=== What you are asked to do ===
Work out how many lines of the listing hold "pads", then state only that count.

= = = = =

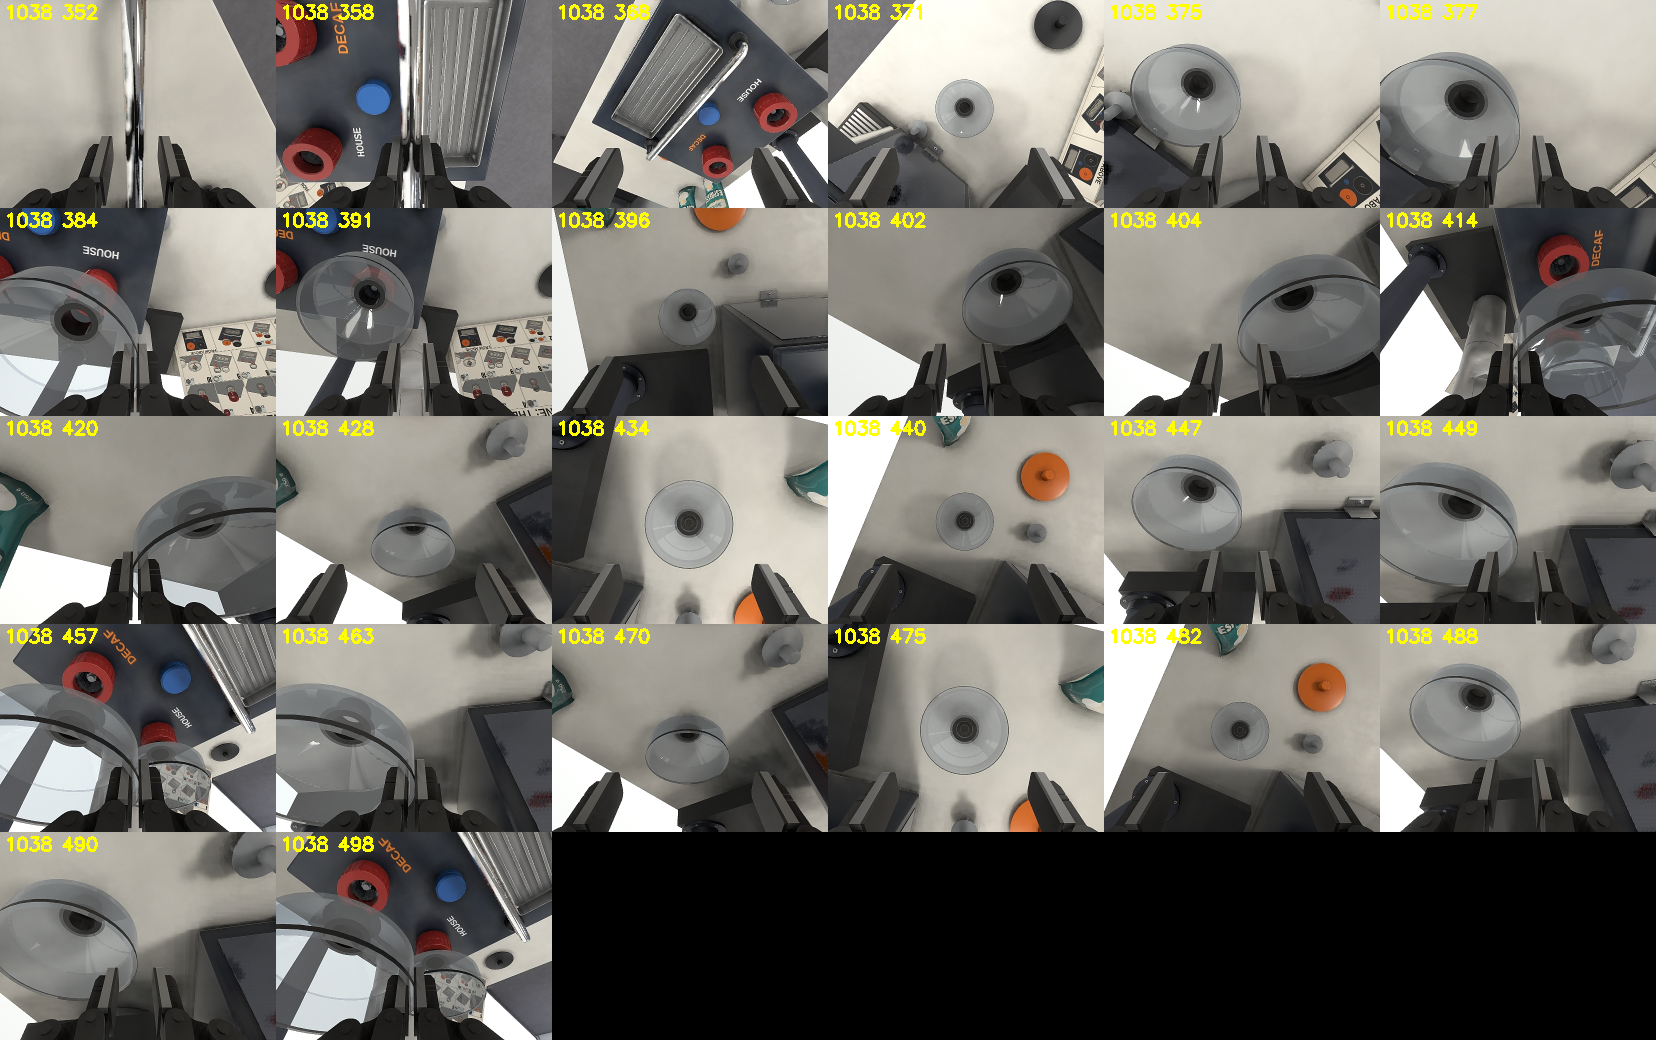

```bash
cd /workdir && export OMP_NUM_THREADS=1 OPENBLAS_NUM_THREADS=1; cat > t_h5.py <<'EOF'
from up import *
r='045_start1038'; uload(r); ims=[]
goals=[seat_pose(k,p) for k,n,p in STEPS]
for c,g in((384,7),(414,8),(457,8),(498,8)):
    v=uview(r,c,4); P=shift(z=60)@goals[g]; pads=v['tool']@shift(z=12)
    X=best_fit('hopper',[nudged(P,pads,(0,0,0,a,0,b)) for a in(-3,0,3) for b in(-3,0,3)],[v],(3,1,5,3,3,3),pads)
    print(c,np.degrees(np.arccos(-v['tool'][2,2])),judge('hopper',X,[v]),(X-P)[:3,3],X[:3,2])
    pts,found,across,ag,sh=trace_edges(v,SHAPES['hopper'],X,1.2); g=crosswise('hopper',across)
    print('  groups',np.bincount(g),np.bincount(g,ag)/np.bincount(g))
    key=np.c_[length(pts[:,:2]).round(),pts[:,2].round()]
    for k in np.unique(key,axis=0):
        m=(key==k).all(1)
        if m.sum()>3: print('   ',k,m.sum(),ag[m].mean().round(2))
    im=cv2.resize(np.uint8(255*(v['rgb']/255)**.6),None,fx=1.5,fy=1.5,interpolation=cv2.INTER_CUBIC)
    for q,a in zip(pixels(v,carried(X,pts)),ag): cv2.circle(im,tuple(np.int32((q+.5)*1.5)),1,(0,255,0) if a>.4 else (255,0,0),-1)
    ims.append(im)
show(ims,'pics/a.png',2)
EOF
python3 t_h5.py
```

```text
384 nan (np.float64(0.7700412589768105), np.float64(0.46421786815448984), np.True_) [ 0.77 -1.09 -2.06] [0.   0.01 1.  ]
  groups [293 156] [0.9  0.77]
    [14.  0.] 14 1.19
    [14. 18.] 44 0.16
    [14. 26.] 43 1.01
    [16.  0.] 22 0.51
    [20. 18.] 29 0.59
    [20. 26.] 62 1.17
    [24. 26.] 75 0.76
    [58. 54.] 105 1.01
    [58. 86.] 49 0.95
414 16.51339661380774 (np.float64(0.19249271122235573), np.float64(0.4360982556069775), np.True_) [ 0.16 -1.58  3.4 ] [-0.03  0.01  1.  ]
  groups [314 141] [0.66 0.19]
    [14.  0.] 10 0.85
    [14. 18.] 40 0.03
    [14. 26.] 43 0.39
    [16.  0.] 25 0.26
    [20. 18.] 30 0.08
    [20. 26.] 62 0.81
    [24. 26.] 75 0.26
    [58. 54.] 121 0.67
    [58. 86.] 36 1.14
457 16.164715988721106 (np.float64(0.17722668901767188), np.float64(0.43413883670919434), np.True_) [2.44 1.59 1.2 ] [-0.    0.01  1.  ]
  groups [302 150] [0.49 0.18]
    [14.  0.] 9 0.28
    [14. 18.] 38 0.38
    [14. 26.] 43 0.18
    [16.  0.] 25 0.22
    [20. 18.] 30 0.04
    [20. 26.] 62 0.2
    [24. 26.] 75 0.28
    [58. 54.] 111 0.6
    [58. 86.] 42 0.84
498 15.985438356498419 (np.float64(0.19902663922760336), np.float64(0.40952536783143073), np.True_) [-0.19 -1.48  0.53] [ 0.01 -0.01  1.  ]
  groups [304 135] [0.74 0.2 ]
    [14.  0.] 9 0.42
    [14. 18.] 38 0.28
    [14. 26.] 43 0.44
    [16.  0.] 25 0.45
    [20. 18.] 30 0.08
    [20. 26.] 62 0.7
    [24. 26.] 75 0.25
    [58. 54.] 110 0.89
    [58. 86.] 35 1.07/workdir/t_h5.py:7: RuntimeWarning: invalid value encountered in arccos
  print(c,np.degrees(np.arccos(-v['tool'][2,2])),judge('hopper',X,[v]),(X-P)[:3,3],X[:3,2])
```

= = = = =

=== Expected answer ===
2